Thanks for the question, Naveed.

Asked: October 29, 2001 - 11:04 am UTC

Last updated: October 29, 2001 - 11:04 am UTC

Version: 8.1.6

Viewed 1000+ times

You Asked

( New text added at end if 1st paragraph )
We are currently using the dbms_job package to schedule a job that should run every night Monday through Friday except on holidays. We can schedule it properly to run on weekdays, but how can we tell it to skip holidays ( for example not to run for Thanksgiving, Xmas and New Years ). We presently don't have any way to tell from the database if a certain date is a Holiday, but someone from our team said that we could setup a table, but we would have to maintain it anually to remove last years holidays, and add this years because they are know only after the first of the year.

I consulted Expert one-on-one Oracle( Appendix A ), and found that we can setup like below to skip Saturday and Sunday,

declare
l_job number;
begin
dbms_job.submit( job => l_job,
what => 'process_work_day_data;';
next_date => trunc( sysdate) + 1 + 1/24,
interval => 'trunc(sysdate + decode( to_char(sysdate, 'd' ), 6, 3, 1 ) + 1/24' );
end;
/

This would run 1:00 am M - F, but would not skip holidays. Do we need a scheduling package of some sort? Any recommendations?
Thanks alot.

and Tom said...


Yes, you would have to setup and maintain your own table of holidays -- some don't move (christmas), some do (thanksgiving)... Nothing I can do there.

Read on in the dbms_job chapter where I describe "custom scheduling". This is an exmaple of a next_date that is too hard to compute using a simple select from dual as dbms_job would do.
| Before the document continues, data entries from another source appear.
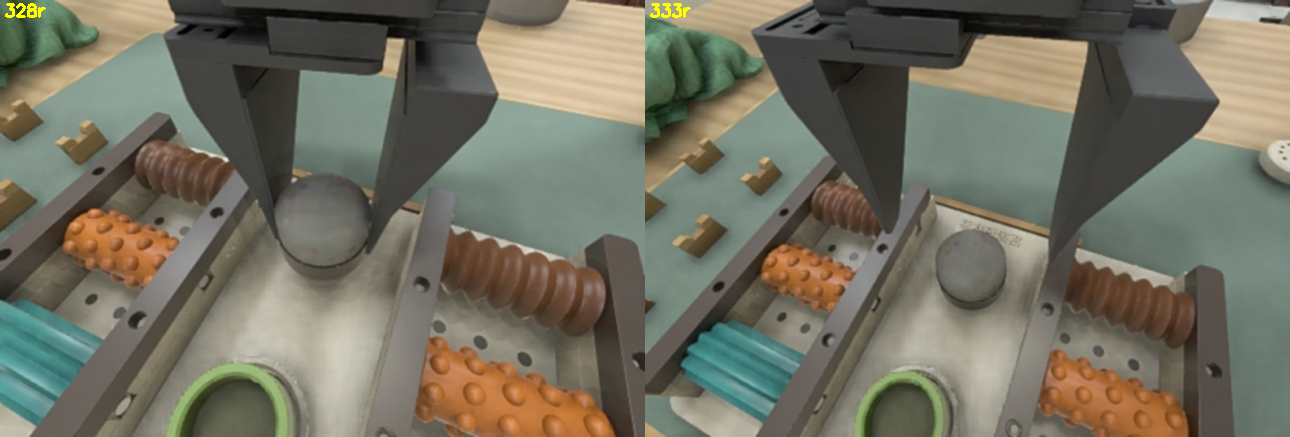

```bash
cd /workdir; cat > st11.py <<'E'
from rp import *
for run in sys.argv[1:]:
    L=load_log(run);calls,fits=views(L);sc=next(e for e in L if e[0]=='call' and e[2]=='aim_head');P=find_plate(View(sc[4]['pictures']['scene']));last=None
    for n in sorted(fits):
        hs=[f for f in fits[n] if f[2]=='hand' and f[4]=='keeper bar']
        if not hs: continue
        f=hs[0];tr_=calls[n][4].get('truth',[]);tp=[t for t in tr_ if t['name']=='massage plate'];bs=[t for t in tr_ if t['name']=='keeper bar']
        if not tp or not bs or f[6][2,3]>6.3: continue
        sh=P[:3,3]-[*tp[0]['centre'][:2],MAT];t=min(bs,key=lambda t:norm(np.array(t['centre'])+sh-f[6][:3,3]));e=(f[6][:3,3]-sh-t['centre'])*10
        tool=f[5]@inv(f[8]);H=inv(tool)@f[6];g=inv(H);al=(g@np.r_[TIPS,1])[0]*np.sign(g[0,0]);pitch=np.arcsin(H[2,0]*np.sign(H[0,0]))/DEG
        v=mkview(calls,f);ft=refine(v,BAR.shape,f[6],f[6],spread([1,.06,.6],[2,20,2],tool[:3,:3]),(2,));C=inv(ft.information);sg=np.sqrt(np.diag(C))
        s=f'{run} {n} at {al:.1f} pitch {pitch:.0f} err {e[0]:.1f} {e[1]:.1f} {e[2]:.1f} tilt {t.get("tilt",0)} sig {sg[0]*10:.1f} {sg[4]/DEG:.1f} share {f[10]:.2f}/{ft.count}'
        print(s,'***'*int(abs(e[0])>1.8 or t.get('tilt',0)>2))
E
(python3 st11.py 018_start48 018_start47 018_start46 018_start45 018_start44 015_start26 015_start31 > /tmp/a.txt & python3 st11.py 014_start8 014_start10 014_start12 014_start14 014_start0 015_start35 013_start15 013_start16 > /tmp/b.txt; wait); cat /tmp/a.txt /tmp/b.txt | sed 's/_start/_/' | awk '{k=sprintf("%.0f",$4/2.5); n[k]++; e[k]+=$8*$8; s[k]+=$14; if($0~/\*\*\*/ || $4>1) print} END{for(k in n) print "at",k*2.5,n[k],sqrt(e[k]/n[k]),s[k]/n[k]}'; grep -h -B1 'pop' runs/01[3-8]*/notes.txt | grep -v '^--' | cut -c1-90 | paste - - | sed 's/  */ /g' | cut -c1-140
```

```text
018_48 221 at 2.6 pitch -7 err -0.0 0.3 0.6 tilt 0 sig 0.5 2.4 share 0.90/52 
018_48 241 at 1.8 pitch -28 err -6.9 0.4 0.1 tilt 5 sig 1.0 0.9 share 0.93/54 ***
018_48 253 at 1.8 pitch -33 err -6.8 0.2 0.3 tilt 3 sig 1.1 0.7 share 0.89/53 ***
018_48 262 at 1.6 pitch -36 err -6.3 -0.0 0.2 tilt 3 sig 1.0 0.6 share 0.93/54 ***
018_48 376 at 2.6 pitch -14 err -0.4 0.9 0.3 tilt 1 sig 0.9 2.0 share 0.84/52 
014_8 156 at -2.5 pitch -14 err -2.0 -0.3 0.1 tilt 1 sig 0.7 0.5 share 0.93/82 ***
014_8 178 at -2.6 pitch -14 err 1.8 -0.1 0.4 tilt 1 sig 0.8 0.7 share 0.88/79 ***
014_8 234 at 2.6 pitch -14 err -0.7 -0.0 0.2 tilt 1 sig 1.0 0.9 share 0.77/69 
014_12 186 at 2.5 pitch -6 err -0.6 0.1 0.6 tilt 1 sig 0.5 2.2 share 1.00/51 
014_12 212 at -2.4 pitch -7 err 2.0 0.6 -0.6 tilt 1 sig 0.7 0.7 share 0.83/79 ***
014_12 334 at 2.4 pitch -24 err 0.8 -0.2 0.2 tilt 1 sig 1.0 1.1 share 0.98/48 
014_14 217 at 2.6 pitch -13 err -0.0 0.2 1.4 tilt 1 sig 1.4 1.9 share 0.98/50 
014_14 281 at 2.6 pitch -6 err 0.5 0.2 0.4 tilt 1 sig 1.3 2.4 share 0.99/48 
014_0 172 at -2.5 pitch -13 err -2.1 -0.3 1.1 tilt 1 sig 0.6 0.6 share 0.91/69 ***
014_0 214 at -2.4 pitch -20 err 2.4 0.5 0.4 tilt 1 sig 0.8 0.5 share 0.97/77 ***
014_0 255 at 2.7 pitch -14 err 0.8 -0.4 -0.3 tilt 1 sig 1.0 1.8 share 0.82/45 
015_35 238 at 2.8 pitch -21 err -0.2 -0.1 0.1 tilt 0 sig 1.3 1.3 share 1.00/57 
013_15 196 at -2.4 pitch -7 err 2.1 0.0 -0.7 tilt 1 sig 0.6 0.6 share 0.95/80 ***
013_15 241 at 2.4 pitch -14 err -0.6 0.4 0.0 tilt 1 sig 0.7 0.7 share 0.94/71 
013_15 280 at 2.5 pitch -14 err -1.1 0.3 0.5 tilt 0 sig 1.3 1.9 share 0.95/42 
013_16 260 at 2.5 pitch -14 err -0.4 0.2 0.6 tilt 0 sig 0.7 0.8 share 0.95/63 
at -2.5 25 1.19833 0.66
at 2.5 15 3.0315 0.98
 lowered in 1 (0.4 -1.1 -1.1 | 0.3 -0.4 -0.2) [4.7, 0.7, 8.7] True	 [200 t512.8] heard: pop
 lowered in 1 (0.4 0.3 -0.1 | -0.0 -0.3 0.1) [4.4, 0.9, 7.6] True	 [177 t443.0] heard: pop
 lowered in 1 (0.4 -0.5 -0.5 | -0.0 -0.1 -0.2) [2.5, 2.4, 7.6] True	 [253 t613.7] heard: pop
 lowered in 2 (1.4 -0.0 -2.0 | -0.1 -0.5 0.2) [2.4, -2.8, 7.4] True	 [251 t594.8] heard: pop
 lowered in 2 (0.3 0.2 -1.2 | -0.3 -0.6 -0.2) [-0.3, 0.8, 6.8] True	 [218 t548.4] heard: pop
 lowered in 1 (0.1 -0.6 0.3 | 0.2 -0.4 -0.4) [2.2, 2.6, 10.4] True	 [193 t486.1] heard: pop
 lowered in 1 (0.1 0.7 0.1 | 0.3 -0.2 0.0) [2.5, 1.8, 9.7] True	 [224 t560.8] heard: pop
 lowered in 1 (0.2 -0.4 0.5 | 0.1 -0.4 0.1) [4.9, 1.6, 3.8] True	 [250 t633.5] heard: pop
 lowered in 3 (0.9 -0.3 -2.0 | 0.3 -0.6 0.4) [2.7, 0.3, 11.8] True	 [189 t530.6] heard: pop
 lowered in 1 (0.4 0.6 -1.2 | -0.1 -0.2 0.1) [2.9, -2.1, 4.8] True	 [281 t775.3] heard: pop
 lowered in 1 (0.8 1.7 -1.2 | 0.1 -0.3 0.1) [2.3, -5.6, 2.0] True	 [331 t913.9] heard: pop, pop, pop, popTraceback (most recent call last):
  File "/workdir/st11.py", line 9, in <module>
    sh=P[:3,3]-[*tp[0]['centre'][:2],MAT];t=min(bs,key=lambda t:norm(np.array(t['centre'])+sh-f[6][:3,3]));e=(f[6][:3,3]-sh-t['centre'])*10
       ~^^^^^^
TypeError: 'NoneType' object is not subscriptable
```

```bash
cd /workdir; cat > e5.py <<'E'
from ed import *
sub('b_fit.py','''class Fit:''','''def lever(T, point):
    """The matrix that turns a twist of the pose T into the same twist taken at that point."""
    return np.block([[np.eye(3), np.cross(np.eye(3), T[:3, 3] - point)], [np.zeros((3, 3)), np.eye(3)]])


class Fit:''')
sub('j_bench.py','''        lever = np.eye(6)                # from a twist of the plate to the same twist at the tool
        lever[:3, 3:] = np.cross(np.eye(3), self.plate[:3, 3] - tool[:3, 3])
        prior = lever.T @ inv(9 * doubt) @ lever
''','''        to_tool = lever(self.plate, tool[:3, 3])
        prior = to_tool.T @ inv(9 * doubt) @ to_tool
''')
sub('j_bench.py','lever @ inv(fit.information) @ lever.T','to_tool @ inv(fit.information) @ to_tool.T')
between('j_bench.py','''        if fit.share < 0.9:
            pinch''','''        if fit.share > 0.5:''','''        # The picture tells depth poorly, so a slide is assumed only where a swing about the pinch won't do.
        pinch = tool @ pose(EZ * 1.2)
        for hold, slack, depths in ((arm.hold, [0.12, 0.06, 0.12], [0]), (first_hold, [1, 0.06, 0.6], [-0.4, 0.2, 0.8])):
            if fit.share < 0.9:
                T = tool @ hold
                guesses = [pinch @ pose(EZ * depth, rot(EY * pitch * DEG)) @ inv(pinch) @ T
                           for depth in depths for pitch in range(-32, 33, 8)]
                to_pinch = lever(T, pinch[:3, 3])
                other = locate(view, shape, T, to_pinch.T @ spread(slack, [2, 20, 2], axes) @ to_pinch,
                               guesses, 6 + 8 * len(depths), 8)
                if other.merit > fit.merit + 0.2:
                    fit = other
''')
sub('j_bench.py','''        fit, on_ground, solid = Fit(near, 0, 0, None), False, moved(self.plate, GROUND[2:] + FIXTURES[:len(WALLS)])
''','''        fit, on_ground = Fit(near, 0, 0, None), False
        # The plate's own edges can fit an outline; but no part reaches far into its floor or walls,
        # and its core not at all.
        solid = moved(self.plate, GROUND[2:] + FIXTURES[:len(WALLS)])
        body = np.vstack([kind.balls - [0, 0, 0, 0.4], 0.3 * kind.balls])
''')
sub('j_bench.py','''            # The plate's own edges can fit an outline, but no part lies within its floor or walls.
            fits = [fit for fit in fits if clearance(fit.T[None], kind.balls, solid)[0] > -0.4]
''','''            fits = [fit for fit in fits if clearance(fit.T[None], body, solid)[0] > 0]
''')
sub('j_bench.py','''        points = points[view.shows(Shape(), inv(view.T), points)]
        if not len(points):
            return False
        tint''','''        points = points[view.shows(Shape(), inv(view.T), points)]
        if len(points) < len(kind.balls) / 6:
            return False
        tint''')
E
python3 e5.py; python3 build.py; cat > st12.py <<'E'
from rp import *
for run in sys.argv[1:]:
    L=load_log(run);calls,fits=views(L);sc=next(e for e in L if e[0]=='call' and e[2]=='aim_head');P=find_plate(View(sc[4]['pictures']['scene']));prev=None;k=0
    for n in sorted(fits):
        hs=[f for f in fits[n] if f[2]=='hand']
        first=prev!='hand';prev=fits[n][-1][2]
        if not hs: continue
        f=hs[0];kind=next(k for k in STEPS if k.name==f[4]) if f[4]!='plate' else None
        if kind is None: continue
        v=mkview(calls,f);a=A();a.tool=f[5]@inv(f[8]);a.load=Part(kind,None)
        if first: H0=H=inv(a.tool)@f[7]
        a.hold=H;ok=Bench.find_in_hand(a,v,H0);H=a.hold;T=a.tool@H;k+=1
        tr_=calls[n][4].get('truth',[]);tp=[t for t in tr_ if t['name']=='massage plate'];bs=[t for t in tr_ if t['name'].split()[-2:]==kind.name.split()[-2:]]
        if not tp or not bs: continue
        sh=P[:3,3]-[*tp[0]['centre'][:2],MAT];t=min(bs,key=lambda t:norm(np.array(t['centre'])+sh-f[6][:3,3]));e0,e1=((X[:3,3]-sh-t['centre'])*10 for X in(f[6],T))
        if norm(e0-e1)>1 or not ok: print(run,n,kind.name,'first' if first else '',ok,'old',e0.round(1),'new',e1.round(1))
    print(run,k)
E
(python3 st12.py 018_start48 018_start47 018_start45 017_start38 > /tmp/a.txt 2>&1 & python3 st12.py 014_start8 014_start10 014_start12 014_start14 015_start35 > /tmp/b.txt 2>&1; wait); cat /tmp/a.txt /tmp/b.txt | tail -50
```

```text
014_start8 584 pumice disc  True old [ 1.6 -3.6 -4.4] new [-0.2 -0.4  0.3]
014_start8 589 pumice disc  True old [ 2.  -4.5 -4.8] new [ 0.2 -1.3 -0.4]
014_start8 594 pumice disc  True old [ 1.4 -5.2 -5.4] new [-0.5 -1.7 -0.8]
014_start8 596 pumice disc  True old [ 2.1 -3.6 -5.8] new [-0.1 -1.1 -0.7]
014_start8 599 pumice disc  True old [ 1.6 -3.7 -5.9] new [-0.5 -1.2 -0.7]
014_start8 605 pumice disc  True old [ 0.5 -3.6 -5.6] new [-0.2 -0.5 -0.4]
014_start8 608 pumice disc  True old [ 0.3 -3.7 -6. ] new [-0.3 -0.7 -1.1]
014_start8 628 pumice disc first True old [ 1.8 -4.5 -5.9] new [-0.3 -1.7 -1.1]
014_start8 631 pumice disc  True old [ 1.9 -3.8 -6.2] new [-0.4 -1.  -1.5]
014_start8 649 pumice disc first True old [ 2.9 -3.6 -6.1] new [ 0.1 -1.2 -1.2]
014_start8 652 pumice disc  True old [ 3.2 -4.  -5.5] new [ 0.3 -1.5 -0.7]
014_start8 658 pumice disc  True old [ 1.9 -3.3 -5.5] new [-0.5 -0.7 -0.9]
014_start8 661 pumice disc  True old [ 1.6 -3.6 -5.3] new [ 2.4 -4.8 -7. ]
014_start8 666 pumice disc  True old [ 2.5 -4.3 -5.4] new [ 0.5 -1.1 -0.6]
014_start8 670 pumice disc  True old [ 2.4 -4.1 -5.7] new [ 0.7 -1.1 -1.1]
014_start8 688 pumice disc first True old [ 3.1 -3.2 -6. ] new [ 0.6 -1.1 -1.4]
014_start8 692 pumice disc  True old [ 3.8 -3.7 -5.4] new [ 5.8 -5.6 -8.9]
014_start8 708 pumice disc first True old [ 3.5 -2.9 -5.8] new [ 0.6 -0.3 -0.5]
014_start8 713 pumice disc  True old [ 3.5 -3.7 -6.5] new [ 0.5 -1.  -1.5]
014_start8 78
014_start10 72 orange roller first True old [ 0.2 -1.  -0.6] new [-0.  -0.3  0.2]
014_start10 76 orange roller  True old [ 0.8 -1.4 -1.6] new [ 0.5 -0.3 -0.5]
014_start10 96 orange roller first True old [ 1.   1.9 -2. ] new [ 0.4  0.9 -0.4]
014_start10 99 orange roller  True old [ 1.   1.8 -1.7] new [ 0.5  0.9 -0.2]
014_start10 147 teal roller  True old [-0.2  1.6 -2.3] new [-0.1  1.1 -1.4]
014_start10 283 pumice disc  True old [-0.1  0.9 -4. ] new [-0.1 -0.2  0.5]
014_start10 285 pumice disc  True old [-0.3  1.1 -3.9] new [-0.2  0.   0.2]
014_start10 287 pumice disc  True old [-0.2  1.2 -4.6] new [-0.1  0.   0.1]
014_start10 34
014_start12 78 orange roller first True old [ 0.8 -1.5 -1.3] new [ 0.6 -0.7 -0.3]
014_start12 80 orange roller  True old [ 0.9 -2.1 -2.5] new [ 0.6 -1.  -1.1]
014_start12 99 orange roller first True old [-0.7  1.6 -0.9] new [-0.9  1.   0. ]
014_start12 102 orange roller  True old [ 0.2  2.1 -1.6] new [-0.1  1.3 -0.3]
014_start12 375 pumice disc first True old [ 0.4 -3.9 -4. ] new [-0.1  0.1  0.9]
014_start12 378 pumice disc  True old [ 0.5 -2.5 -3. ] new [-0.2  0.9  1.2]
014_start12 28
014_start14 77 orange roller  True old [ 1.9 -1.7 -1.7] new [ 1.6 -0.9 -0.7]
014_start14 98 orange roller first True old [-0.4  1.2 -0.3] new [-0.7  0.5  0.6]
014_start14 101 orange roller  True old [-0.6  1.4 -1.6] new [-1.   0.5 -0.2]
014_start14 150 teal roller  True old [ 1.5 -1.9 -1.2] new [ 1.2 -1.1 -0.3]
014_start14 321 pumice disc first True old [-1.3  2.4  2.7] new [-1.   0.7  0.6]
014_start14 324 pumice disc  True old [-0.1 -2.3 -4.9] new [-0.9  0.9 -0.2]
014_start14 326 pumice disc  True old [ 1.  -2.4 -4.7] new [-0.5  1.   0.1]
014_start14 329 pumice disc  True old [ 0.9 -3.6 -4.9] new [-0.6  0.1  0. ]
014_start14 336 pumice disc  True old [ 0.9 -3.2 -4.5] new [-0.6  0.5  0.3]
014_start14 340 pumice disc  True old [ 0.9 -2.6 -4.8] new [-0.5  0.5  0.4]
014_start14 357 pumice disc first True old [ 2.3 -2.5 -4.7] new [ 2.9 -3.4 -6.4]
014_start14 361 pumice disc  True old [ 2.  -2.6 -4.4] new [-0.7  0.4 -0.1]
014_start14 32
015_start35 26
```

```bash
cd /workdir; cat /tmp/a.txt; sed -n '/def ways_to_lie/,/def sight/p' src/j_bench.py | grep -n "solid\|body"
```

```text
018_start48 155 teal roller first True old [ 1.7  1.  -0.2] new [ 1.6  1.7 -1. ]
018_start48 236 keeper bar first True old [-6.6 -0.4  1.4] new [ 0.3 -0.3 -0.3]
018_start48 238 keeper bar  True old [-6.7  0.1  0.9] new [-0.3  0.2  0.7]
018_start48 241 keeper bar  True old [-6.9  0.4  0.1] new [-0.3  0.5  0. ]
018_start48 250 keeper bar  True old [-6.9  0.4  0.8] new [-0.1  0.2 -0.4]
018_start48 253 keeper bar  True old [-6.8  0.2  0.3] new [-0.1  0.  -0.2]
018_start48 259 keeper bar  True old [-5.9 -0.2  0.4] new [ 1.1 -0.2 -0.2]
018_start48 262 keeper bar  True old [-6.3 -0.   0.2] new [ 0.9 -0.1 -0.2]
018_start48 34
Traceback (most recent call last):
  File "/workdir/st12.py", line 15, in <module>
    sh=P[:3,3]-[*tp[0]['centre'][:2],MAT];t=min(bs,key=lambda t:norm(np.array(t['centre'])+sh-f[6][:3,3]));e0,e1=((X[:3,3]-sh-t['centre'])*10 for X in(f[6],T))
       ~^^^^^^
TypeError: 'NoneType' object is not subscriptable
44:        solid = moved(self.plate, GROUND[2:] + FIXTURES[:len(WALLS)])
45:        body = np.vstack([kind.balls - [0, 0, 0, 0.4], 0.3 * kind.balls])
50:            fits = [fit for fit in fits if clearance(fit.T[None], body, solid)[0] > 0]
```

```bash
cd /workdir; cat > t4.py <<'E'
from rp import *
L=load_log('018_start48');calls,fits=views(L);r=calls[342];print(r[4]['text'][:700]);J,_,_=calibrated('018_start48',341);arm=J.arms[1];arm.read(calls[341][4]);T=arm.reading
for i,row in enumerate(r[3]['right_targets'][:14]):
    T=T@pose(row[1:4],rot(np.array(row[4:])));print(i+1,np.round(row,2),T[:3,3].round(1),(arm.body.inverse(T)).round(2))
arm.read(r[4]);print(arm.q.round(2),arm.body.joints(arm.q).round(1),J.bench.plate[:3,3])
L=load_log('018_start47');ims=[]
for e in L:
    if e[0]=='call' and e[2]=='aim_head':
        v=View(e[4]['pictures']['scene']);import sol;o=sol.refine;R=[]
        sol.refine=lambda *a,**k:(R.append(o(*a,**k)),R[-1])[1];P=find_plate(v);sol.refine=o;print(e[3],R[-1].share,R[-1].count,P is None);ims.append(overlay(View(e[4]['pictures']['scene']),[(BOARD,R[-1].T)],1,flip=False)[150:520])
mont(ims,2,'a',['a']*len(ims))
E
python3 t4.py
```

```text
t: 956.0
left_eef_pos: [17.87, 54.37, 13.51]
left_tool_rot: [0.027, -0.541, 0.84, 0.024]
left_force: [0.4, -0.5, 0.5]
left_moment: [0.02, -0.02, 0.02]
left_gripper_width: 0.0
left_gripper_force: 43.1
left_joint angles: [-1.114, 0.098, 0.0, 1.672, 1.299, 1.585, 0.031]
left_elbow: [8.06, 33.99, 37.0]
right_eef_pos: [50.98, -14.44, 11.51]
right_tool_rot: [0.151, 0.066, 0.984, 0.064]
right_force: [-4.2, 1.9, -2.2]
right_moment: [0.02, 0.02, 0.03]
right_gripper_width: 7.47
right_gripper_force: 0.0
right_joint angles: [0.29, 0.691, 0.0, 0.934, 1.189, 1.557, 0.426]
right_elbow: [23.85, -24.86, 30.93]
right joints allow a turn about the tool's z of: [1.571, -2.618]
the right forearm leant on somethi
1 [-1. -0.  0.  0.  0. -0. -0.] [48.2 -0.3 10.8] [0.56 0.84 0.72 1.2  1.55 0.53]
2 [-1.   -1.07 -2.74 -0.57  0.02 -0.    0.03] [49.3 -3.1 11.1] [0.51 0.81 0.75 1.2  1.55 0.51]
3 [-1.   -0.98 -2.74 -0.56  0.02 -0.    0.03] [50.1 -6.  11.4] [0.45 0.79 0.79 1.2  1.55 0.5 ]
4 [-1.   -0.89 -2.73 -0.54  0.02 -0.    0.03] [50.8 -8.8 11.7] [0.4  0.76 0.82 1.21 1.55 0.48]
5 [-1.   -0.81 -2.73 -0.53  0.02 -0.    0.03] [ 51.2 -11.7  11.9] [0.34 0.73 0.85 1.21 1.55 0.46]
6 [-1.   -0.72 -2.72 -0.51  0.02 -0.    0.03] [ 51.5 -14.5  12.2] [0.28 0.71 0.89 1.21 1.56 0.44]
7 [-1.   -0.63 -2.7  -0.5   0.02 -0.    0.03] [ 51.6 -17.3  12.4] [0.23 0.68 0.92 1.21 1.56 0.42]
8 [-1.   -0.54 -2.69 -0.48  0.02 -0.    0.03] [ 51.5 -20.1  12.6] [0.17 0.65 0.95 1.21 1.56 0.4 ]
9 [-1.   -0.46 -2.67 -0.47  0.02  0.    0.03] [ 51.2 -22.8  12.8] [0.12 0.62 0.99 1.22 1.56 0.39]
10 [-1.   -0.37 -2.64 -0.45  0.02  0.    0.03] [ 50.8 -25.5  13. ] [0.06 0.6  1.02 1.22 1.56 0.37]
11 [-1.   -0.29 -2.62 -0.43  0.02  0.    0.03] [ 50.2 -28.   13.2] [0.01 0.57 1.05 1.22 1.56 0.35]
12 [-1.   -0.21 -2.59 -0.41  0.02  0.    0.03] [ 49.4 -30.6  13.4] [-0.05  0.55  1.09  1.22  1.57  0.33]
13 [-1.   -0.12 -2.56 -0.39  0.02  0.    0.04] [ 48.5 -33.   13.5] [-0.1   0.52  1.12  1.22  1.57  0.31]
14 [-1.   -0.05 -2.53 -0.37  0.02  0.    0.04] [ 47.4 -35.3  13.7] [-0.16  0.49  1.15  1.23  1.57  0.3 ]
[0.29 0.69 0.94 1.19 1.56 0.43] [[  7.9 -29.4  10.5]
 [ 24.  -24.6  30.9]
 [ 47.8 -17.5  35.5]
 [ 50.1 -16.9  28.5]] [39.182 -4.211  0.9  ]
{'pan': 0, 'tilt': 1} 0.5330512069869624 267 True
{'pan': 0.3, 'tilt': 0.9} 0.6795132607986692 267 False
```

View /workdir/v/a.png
You will add a parameter p_next_date IN OUT date to your procedure process_work_day_data. It can then procedurally determine the next time it'll run. For exmaple it could be as easy as:

....
as
...
l_cnt number;
begin
p_next_date := trunc(sysdate);
loop
p_next_date := p_next_date+1;
if ( to_char(p_next_date,'Dy') not in ( 'Sat', 'Sun' ) )
then
select count(*) into l_cnt
from holidays
where dt_col = p_next_date;

if ( l_cnt = 0 )
then
EXIT; -- the loop, we found our day!!
end if;
end if;
end loop;
p_next_date := p_next_date+1/24;
......



That'll start p_next_date at sysdate+1. If that is NOT sat or sun AND we cannot find that day in the holidays table -- we exit out of the loop and add 1 hour. Else, we go and add 1 day and try again (and again) until we find a day that is not sat/sun and not in the holidays table.